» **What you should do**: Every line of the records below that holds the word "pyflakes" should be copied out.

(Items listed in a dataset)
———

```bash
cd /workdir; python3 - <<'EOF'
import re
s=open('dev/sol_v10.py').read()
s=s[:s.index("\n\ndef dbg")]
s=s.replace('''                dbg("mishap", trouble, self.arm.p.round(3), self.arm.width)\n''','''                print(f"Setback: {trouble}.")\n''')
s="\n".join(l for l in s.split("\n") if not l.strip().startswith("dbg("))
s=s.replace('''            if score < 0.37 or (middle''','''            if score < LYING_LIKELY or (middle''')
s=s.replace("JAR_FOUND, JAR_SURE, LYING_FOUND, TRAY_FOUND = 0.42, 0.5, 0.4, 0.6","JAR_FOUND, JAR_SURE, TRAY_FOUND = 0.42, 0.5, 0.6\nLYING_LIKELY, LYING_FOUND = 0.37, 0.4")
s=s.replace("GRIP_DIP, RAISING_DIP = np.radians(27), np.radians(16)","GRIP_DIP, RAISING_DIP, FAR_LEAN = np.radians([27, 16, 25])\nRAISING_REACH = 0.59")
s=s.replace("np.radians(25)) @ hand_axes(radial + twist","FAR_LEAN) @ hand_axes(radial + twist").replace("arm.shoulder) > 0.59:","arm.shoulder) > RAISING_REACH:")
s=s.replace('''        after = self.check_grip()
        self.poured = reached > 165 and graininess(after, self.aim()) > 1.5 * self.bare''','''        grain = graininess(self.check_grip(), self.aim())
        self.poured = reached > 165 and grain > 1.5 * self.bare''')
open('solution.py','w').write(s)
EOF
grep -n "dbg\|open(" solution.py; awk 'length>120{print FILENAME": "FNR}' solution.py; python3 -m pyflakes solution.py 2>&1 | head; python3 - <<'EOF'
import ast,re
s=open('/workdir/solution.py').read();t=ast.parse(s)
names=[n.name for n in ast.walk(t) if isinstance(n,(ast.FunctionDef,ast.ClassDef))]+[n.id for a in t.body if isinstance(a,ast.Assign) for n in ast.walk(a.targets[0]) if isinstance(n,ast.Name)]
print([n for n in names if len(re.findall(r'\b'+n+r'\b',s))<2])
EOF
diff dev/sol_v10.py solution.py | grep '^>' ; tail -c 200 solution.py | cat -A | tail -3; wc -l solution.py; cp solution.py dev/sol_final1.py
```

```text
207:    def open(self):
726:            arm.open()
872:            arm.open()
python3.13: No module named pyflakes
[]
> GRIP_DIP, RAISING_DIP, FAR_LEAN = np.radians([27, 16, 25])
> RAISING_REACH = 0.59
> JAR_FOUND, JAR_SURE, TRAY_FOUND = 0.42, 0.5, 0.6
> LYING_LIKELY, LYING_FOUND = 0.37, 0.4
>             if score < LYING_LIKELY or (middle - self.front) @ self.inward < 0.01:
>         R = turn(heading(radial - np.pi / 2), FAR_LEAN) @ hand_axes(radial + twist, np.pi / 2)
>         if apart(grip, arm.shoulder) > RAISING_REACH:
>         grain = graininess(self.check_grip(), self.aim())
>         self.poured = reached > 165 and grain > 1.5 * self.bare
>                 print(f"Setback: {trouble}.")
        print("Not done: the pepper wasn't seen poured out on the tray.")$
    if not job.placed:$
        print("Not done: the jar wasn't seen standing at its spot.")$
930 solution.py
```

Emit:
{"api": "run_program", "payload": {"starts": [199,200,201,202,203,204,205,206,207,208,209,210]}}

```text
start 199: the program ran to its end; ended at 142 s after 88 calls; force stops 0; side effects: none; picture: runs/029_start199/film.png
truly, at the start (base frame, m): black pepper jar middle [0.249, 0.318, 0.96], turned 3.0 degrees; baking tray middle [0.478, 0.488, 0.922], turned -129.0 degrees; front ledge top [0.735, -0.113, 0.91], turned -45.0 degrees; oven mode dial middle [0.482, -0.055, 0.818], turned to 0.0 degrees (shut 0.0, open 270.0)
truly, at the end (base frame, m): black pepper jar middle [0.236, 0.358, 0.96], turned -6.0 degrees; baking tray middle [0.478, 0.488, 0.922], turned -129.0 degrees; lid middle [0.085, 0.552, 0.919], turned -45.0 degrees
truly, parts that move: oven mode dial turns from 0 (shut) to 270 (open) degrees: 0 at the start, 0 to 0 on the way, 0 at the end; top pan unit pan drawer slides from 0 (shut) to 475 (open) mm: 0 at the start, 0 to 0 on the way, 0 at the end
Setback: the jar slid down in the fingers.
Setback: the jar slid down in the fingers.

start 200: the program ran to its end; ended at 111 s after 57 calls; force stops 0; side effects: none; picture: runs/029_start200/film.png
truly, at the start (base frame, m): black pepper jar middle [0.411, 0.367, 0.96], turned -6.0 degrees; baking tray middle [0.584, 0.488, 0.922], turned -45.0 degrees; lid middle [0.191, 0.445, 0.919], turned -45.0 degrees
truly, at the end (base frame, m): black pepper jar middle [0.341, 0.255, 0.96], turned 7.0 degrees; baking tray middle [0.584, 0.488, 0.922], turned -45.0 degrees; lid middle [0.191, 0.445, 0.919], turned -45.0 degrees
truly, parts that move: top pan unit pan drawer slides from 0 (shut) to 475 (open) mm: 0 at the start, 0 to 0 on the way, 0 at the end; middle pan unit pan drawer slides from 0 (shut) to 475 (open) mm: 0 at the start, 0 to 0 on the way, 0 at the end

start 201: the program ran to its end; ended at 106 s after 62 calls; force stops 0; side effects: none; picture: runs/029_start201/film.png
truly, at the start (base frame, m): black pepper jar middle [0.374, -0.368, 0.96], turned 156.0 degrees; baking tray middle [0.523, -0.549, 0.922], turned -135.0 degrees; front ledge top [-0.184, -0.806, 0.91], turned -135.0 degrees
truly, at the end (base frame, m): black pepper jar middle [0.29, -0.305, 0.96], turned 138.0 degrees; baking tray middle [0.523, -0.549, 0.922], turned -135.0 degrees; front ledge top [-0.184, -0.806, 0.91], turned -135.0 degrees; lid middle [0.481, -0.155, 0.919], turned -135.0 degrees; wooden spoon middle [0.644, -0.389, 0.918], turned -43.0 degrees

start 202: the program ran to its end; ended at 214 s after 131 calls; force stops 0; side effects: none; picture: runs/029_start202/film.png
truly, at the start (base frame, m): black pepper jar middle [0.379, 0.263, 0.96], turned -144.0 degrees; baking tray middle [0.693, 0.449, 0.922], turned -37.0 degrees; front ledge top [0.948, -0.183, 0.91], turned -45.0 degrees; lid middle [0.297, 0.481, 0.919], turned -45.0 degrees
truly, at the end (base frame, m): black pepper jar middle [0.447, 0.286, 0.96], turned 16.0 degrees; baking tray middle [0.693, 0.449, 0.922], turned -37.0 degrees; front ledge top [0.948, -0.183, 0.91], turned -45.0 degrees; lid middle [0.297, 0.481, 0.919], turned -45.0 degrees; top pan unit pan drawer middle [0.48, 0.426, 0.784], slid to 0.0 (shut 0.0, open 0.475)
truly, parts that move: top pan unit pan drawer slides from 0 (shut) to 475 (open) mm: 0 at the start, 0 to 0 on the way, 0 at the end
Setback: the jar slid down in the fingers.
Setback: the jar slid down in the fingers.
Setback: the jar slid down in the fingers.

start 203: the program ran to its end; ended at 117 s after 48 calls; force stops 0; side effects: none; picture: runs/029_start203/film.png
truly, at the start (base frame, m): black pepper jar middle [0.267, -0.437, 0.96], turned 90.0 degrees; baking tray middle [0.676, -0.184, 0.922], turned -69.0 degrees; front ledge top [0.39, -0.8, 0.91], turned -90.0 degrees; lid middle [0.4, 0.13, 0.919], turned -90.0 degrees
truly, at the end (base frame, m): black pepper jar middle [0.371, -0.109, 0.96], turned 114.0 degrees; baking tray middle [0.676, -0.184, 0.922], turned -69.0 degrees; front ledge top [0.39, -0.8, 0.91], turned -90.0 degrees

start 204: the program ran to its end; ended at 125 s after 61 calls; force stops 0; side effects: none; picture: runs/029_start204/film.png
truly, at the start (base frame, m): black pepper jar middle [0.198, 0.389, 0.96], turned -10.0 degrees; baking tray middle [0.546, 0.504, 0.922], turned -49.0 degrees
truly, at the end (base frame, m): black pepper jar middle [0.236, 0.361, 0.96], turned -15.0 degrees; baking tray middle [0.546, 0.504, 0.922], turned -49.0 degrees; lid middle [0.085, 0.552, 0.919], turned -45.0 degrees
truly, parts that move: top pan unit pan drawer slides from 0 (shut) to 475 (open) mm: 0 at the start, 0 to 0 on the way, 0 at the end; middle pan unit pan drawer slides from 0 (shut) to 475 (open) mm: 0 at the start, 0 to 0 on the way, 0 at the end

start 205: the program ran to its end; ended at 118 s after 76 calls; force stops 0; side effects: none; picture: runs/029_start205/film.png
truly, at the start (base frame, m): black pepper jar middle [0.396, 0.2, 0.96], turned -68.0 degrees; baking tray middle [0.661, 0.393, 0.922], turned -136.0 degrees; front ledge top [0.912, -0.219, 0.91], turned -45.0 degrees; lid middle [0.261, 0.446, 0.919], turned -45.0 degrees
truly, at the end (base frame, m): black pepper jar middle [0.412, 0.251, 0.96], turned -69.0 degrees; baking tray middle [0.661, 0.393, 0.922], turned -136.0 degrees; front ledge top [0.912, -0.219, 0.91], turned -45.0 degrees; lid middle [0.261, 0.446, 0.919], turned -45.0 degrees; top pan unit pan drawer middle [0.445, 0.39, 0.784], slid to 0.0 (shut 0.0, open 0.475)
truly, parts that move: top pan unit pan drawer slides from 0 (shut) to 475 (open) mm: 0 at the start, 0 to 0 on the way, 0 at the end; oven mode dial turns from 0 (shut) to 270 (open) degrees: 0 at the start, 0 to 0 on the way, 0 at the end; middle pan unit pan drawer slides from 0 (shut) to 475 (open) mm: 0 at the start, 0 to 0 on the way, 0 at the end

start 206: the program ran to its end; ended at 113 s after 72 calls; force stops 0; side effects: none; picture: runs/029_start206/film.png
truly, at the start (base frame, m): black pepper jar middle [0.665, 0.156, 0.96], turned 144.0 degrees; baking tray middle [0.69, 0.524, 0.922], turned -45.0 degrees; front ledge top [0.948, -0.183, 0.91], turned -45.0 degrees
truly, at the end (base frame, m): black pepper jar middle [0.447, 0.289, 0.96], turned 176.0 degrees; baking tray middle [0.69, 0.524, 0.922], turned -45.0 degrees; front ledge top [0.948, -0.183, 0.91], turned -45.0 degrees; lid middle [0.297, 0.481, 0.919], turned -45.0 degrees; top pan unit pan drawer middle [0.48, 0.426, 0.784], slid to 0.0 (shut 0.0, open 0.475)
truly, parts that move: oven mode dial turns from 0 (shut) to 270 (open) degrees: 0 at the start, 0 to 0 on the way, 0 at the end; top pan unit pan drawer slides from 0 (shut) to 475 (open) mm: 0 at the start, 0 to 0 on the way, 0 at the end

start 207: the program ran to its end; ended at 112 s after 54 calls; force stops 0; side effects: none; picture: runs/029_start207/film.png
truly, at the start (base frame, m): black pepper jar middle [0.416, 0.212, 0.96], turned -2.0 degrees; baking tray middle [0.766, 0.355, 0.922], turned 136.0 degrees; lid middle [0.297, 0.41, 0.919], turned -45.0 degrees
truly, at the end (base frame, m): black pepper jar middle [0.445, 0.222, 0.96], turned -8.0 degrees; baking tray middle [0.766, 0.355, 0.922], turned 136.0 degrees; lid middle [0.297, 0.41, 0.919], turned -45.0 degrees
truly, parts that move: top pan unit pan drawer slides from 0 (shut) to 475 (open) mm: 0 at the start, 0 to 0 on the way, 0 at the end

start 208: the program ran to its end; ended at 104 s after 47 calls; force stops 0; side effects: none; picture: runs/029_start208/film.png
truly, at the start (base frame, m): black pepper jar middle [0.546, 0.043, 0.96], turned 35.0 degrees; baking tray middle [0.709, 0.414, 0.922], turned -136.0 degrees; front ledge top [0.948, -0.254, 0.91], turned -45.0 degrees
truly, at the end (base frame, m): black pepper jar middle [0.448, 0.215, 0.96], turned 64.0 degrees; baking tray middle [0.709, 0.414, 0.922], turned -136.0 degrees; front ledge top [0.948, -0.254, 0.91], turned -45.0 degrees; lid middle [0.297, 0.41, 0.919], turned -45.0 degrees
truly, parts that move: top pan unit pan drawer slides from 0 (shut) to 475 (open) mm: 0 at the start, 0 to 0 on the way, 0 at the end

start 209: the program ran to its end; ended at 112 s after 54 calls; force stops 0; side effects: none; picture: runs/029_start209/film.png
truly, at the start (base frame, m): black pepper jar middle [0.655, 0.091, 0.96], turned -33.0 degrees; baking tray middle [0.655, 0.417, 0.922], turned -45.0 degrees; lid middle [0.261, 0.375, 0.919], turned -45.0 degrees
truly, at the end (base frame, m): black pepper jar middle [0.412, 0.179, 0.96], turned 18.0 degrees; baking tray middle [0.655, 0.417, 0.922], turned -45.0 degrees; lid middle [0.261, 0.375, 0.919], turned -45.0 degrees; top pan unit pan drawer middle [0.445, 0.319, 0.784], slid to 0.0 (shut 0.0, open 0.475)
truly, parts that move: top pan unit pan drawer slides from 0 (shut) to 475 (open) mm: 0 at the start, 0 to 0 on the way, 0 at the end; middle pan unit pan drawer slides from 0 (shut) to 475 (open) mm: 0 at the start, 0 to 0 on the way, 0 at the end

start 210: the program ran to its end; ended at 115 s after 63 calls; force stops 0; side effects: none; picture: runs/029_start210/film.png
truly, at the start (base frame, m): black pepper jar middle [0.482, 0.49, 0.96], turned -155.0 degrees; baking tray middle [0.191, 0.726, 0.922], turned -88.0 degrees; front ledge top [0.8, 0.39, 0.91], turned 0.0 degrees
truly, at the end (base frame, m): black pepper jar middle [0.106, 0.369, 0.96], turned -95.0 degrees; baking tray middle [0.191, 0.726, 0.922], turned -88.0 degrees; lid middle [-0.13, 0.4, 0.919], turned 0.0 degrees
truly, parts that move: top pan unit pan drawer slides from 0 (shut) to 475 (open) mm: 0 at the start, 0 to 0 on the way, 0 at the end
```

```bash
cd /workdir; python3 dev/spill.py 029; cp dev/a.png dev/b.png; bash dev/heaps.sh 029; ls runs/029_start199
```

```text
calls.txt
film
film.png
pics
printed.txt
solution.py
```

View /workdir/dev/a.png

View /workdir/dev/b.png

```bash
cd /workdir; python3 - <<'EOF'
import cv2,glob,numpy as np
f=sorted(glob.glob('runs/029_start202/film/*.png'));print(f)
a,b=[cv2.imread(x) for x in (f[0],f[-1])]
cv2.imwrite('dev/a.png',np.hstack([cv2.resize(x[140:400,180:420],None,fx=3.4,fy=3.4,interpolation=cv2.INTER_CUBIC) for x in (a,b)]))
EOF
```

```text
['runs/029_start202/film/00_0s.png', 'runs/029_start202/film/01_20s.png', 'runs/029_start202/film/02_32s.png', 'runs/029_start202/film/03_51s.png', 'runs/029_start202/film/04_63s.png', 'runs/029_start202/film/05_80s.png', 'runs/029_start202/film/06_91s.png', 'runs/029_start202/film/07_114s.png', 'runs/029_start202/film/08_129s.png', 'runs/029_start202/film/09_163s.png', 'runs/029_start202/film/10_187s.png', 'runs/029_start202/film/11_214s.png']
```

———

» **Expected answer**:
grep -n "dbg\|open(" solution.py; awk 'length>120{print FILENAME": "FNR}' solution.py; python3 -m pyflakes solution.py 2>&1 | head; python3 - <<'EOF'
python3.13: No module named pyflakes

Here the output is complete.